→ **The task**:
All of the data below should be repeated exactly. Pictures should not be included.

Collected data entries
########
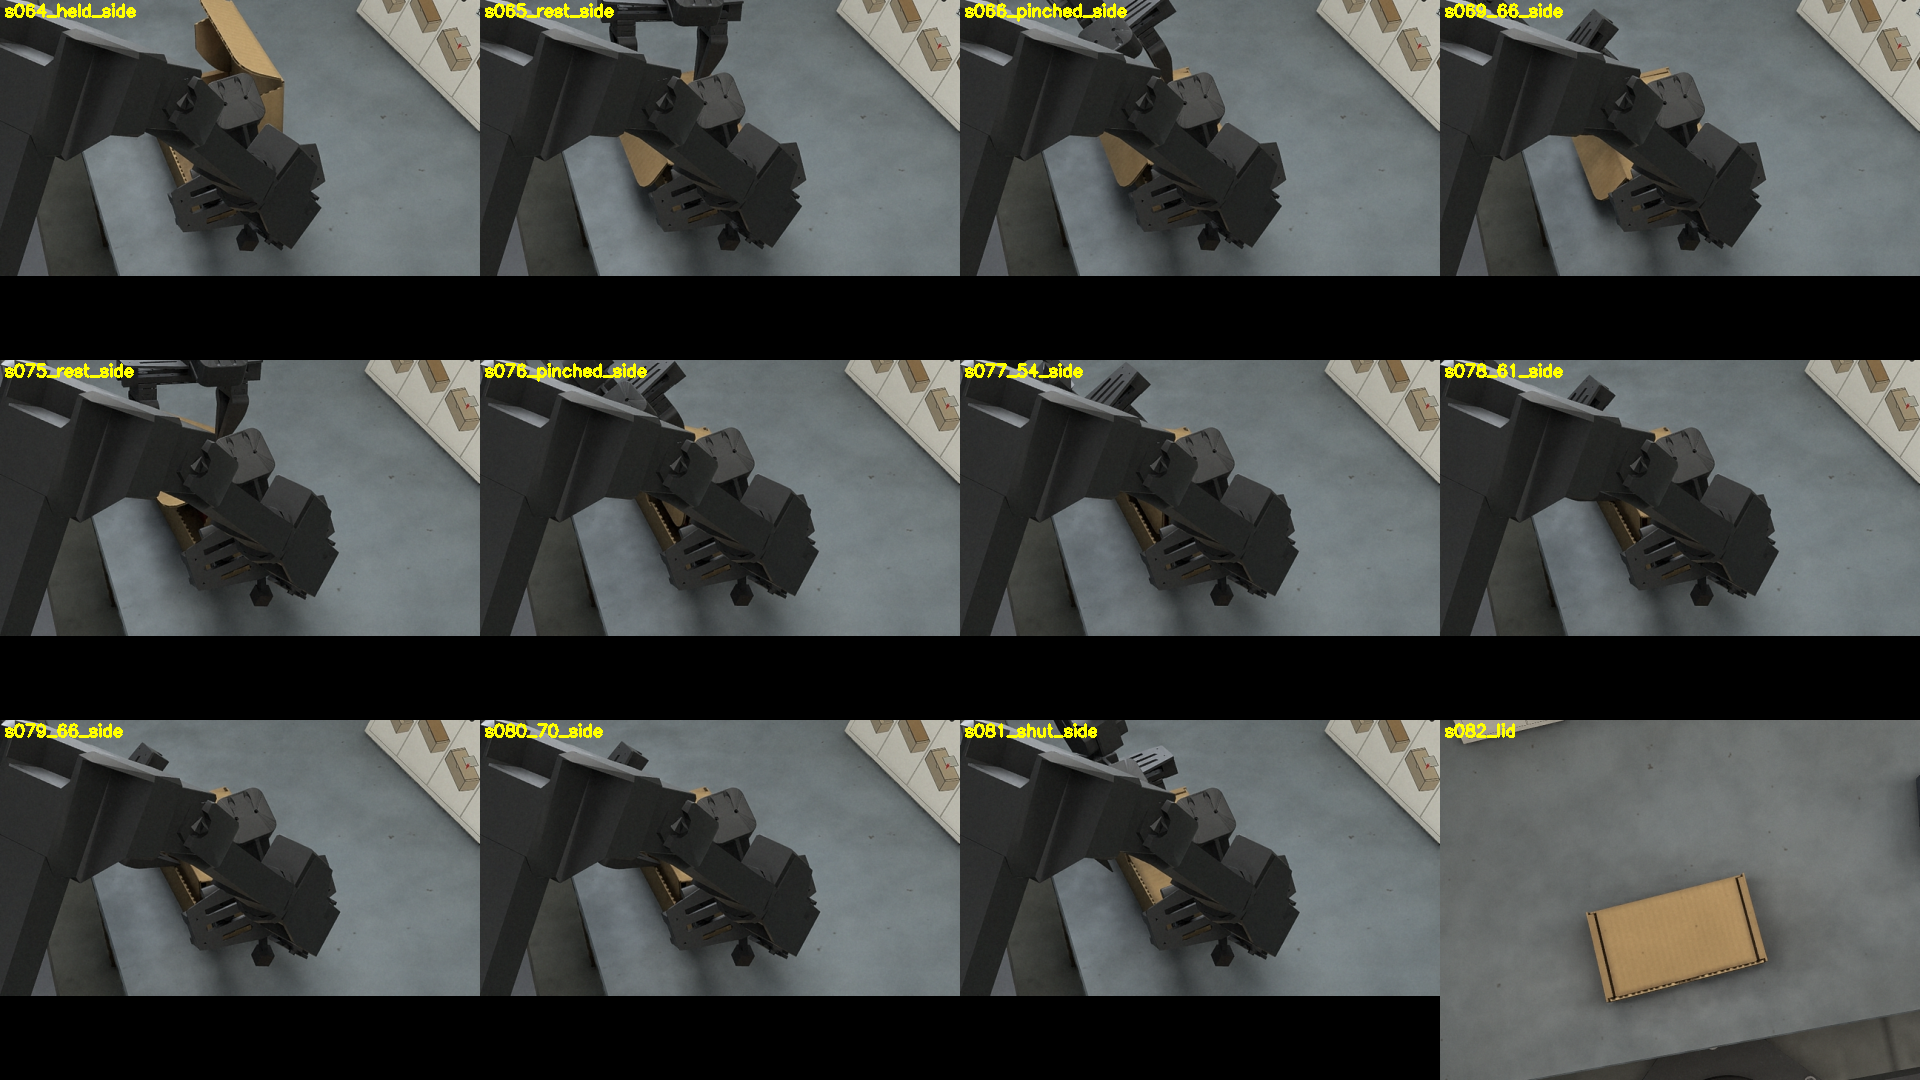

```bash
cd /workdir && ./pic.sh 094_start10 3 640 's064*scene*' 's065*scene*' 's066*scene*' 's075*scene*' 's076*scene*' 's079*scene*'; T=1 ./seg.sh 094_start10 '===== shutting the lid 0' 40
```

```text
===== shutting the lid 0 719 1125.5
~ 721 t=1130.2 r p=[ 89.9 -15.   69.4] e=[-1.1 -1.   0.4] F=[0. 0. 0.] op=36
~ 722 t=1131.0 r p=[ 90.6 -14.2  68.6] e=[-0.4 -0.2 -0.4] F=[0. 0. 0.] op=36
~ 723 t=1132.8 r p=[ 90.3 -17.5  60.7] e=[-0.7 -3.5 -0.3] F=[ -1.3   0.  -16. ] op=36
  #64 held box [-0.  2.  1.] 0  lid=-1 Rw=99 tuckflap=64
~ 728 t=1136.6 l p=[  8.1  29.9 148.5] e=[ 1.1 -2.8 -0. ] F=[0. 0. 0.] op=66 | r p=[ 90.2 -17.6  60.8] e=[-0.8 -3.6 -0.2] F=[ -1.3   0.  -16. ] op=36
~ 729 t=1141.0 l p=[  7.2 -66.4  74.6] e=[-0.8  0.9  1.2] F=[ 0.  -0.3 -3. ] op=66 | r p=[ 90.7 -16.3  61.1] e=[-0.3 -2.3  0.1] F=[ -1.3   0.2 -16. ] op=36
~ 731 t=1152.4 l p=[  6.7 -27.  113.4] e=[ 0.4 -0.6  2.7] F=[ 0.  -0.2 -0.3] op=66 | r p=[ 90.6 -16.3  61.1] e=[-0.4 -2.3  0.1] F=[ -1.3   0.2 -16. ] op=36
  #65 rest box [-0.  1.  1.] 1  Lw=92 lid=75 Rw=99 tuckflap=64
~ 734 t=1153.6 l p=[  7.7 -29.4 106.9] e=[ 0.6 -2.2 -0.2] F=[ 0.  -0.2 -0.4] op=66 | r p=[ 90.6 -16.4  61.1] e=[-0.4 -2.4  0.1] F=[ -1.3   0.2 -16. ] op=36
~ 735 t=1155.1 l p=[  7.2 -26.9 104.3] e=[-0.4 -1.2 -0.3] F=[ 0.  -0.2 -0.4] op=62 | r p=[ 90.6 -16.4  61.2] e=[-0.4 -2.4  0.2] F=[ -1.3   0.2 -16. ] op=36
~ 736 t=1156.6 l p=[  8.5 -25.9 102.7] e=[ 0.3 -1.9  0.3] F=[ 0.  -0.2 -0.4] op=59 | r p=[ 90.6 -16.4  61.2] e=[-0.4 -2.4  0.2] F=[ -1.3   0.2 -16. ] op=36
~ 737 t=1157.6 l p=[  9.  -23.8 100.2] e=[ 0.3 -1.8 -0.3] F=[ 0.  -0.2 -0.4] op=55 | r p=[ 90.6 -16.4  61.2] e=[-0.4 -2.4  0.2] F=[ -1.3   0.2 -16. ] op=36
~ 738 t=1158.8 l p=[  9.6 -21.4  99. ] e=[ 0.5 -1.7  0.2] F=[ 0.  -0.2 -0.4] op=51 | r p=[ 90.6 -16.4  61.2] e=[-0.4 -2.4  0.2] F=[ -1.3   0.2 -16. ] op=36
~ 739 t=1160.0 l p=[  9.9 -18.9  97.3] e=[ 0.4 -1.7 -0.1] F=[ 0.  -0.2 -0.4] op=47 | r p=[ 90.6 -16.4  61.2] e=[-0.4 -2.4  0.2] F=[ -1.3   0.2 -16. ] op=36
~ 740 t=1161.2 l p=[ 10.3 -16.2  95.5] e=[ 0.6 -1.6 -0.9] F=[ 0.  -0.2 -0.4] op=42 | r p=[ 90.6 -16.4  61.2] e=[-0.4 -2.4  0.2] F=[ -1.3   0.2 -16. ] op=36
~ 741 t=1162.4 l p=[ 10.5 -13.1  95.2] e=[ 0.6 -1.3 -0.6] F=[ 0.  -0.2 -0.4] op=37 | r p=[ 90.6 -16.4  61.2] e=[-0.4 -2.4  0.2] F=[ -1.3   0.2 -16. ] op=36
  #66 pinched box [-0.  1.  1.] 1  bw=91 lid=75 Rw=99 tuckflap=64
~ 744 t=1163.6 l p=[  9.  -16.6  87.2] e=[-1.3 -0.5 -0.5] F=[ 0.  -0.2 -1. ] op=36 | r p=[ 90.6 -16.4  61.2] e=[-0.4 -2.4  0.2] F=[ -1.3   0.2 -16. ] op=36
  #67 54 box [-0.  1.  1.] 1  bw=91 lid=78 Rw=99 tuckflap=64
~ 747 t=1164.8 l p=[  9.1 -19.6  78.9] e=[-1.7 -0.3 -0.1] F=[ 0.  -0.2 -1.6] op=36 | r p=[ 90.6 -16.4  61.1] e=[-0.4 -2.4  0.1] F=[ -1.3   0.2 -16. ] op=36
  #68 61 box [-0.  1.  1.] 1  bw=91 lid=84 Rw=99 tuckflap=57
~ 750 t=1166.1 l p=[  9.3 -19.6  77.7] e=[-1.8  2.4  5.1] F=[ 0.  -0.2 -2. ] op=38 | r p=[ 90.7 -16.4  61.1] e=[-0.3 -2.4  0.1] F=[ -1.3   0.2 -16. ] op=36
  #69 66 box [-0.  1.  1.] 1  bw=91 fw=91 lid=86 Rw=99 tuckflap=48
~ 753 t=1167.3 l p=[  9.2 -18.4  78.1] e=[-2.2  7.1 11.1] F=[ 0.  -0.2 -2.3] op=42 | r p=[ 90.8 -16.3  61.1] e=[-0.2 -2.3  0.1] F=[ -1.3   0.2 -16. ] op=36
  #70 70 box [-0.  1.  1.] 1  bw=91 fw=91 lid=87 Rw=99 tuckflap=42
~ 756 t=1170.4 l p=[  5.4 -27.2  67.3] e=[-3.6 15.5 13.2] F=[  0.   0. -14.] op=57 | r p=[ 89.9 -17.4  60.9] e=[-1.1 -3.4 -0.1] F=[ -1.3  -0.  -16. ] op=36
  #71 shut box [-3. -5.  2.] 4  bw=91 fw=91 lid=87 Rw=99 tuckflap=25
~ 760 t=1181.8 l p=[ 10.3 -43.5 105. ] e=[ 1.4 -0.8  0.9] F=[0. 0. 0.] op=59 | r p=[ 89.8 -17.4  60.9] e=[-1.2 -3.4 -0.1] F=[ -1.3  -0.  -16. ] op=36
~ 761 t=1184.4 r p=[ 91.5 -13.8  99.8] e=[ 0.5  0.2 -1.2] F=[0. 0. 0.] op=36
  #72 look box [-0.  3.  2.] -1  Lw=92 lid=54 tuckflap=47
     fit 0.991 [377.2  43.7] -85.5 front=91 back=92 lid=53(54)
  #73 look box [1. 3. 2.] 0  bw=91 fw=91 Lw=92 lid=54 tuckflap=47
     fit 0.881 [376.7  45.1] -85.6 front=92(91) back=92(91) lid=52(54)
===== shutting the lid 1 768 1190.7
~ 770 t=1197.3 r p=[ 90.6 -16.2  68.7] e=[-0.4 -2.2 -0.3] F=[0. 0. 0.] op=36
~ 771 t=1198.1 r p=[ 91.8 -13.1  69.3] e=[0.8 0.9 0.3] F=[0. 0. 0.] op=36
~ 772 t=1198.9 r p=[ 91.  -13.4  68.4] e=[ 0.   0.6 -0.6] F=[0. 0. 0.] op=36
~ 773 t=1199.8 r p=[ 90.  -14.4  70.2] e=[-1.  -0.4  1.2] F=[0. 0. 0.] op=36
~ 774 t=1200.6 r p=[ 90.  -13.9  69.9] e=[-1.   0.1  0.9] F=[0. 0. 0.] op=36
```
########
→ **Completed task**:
```bash
cd /workdir && ./pic.sh 094_start10 3 640 's064*scene*' 's065*scene*' 's066*scene*' 's075*scene*' 's076*scene*' 's079*scene*'; T=1 ./seg.sh 094_start10 '===== shutting the lid 0' 40
```

```text
===== shutting the lid 0 719 1125.5
~ 721 t=1130.2 r p=[ 89.9 -15.   69.4] e=[-1.1 -1.   0.4] F=[0. 0. 0.] op=36
~ 722 t=1131.0 r p=[ 90.6 -14.2  68.6] e=[-0.4 -0.2 -0.4] F=[0. 0. 0.] op=36
~ 723 t=1132.8 r p=[ 90.3 -17.5  60.7] e=[-0.7 -3.5 -0.3] F=[ -1.3   0.  -16. ] op=36
  #64 held box [-0.  2.  1.] 0  lid=-1 Rw=99 tuckflap=64
~ 728 t=1136.6 l p=[  8.1  29.9 148.5] e=[ 1.1 -2.8 -0. ] F=[0. 0. 0.] op=66 | r p=[ 90.2 -17.6  60.8] e=[-0.8 -3.6 -0.2] F=[ -1.3   0.  -16. ] op=36
~ 729 t=1141.0 l p=[  7.2 -66.4  74.6] e=[-0.8  0.9  1.2] F=[ 0.  -0.3 -3. ] op=66 | r p=[ 90.7 -16.3  61.1] e=[-0.3 -2.3  0.1] F=[ -1.3   0.2 -16. ] op=36
~ 731 t=1152.4 l p=[  6.7 -27.  113.4] e=[ 0.4 -0.6  2.7] F=[ 0.  -0.2 -0.3] op=66 | r p=[ 90.6 -16.3  61.1] e=[-0.4 -2.3  0.1] F=[ -1.3   0.2 -16. ] op=36
  #65 rest box [-0.  1.  1.] 1  Lw=92 lid=75 Rw=99 tuckflap=64
~ 734 t=1153.6 l p=[  7.7 -29.4 106.9] e=[ 0.6 -2.2 -0.2] F=[ 0.  -0.2 -0.4] op=66 | r p=[ 90.6 -16.4  61.1] e=[-0.4 -2.4  0.1] F=[ -1.3   0.2 -16. ] op=36
~ 735 t=1155.1 l p=[  7.2 -26.9 104.3] e=[-0.4 -1.2 -0.3] F=[ 0.  -0.2 -0.4] op=62 | r p=[ 90.6 -16.4  61.2] e=[-0.4 -2.4  0.2] F=[ -1.3   0.2 -16. ] op=36
~ 736 t=1156.6 l p=[  8.5 -25.9 102.7] e=[ 0.3 -1.9  0.3] F=[ 0.  -0.2 -0.4] op=59 | r p=[ 90.6 -16.4  61.2] e=[-0.4 -2.4  0.2] F=[ -1.3   0.2 -16. ] op=36
~ 737 t=1157.6 l p=[  9.  -23.8 100.2] e=[ 0.3 -1.8 -0.3] F=[ 0.  -0.2 -0.4] op=55 | r p=[ 90.6 -16.4  61.2] e=[-0.4 -2.4  0.2] F=[ -1.3   0.2 -16. ] op=36
~ 738 t=1158.8 l p=[  9.6 -21.4  99. ] e=[ 0.5 -1.7  0.2] F=[ 0.  -0.2 -0.4] op=51 | r p=[ 90.6 -16.4  61.2] e=[-0.4 -2.4  0.2] F=[ -1.3   0.2 -16. ] op=36
~ 739 t=1160.0 l p=[  9.9 -18.9  97.3] e=[ 0.4 -1.7 -0.1] F=[ 0.  -0.2 -0.4] op=47 | r p=[ 90.6 -16.4  61.2] e=[-0.4 -2.4  0.2] F=[ -1.3   0.2 -16. ] op=36
~ 740 t=1161.2 l p=[ 10.3 -16.2  95.5] e=[ 0.6 -1.6 -0.9] F=[ 0.  -0.2 -0.4] op=42 | r p=[ 90.6 -16.4  61.2] e=[-0.4 -2.4  0.2] F=[ -1.3   0.2 -16. ] op=36
~ 741 t=1162.4 l p=[ 10.5 -13.1  95.2] e=[ 0.6 -1.3 -0.6] F=[ 0.  -0.2 -0.4] op=37 | r p=[ 90.6 -16.4  61.2] e=[-0.4 -2.4  0.2] F=[ -1.3   0.2 -16. ] op=36
  #66 pinched box [-0.  1.  1.] 1  bw=91 lid=75 Rw=99 tuckflap=64
~ 744 t=1163.6 l p=[  9.  -16.6  87.2] e=[-1.3 -0.5 -0.5] F=[ 0.  -0.2 -1. ] op=36 | r p=[ 90.6 -16.4  61.2] e=[-0.4 -2.4  0.2] F=[ -1.3   0.2 -16. ] op=36
  #67 54 box [-0.  1.  1.] 1  bw=91 lid=78 Rw=99 tuckflap=64
~ 747 t=1164.8 l p=[  9.1 -19.6  78.9] e=[-1.7 -0.3 -0.1] F=[ 0.  -0.2 -1.6] op=36 | r p=[ 90.6 -16.4  61.1] e=[-0.4 -2.4  0.1] F=[ -1.3   0.2 -16. ] op=36
  #68 61 box [-0.  1.  1.] 1  bw=91 lid=84 Rw=99 tuckflap=57
~ 750 t=1166.1 l p=[  9.3 -19.6  77.7] e=[-1.8  2.4  5.1] F=[ 0.  -0.2 -2. ] op=38 | r p=[ 90.7 -16.4  61.1] e=[-0.3 -2.4  0.1] F=[ -1.3   0.2 -16. ] op=36
  #69 66 box [-0.  1.  1.] 1  bw=91 fw=91 lid=86 Rw=99 tuckflap=48
~ 753 t=1167.3 l p=[  9.2 -18.4  78.1] e=[-2.2  7.1 11.1] F=[ 0.  -0.2 -2.3] op=42 | r p=[ 90.8 -16.3  61.1] e=[-0.2 -2.3  0.1] F=[ -1.3   0.2 -16. ] op=36
  #70 70 box [-0.  1.  1.] 1  bw=91 fw=91 lid=87 Rw=99 tuckflap=42
~ 756 t=1170.4 l p=[  5.4 -27.2  67.3] e=[-3.6 15.5 13.2] F=[  0.   0. -14.] op=57 | r p=[ 89.9 -17.4  60.9] e=[-1.1 -3.4 -0.1] F=[ -1.3  -0.  -16. ] op=36
  #71 shut box [-3. -5.  2.] 4  bw=91 fw=91 lid=87 Rw=99 tuckflap=25
~ 760 t=1181.8 l p=[ 10.3 -43.5 105. ] e=[ 1.4 -0.8  0.9] F=[0. 0. 0.] op=59 | r p=[ 89.8 -17.4  60.9] e=[-1.2 -3.4 -0.1] F=[ -1.3  -0.  -16. ] op=36
~ 761 t=1184.4 r p=[ 91.5 -13.8  99.8] e=[ 0.5  0.2 -1.2] F=[0. 0. 0.] op=36
  #72 look box [-0.  3.  2.] -1  Lw=92 lid=54 tuckflap=47
     fit 0.991 [377.2  43.7] -85.5 front=91 back=92 lid=53(54)
  #73 look box [1. 3. 2.] 0  bw=91 fw=91 Lw=92 lid=54 tuckflap=47
     fit 0.881 [376.7  45.1] -85.6 front=92(91) back=92(91) lid=52(54)
===== shutting the lid 1 768 1190.7
~ 770 t=1197.3 r p=[ 90.6 -16.2  68.7] e=[-0.4 -2.2 -0.3] F=[0. 0. 0.] op=36
~ 771 t=1198.1 r p=[ 91.8 -13.1  69.3] e=[0.8 0.9 0.3] F=[0. 0. 0.] op=36
~ 772 t=1198.9 r p=[ 91.  -13.4  68.4] e=[ 0.   0.6 -0.6] F=[0. 0. 0.] op=36
~ 773 t=1199.8 r p=[ 90.  -14.4  70.2] e=[-1.  -0.4  1.2] F=[0. 0. 0.] op=36
~ 774 t=1200.6 r p=[ 90.  -13.9  69.9] e=[-1.   0.1  0.9] F=[0. 0. 0.] op=36
```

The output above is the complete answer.